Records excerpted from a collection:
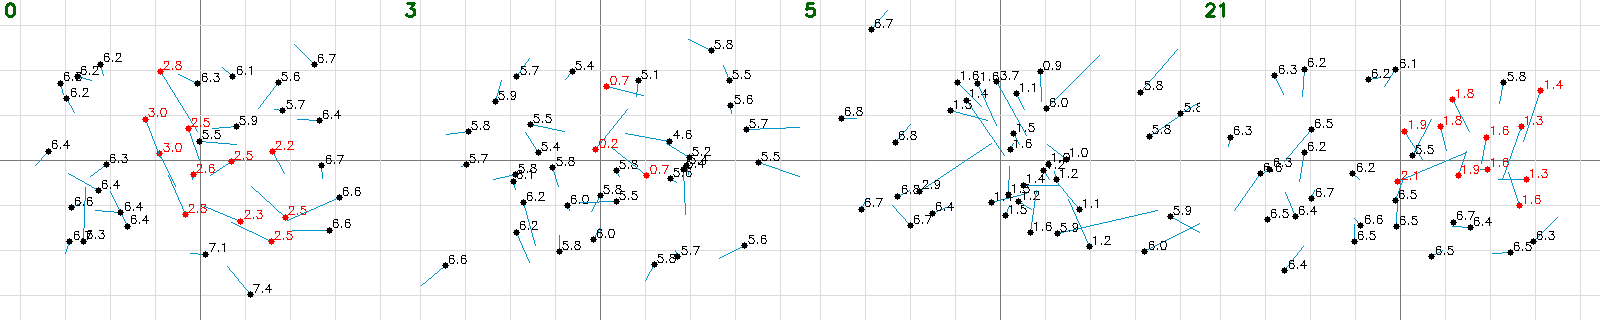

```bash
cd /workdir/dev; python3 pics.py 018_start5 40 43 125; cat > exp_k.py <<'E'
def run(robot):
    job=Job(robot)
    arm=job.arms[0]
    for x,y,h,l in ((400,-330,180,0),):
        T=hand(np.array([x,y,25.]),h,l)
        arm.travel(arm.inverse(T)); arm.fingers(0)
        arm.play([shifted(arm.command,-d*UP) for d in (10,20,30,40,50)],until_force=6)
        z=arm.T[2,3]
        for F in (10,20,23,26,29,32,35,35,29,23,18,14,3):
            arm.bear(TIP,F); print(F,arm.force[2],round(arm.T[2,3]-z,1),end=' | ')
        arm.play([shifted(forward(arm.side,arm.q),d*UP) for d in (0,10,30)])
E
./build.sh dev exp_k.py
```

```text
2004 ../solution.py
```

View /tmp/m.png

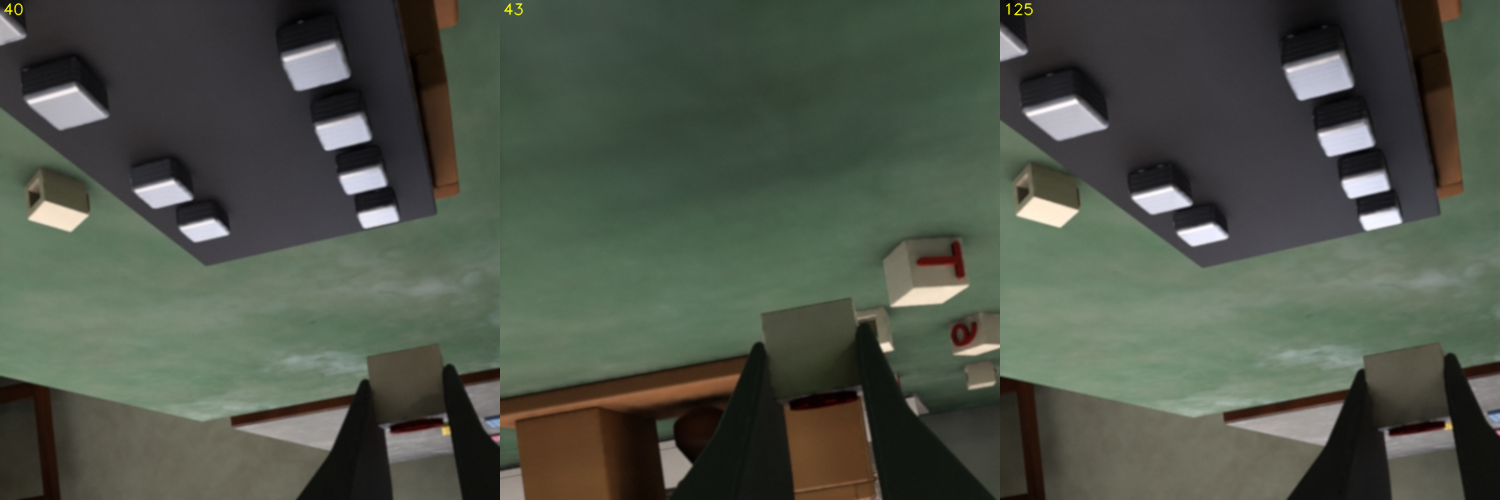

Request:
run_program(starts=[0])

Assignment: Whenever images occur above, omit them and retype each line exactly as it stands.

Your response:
```bash
cd /workdir/dev; python3 pics.py 018_start5 40 43 125; cat > exp_k.py <<'E'
def run(robot):
    job=Job(robot)
    arm=job.arms[0]
    for x,y,h,l in ((400,-330,180,0),):
        T=hand(np.array([x,y,25.]),h,l)
        arm.travel(arm.inverse(T)); arm.fingers(0)
        arm.play([shifted(arm.command,-d*UP) for d in (10,20,30,40,50)],until_force=6)
        z=arm.T[2,3]
        for F in (10,20,23,26,29,32,35,35,29,23,18,14,3):
            arm.bear(TIP,F); print(F,arm.force[2],round(arm.T[2,3]-z,1),end=' | ')
        arm.play([shifted(forward(arm.side,arm.q),d*UP) for d in (0,10,30)])
E
./build.sh dev exp_k.py
```

```text
2004 ../solution.py
```

View /tmp/m.png


Request:
run_program(starts=[0])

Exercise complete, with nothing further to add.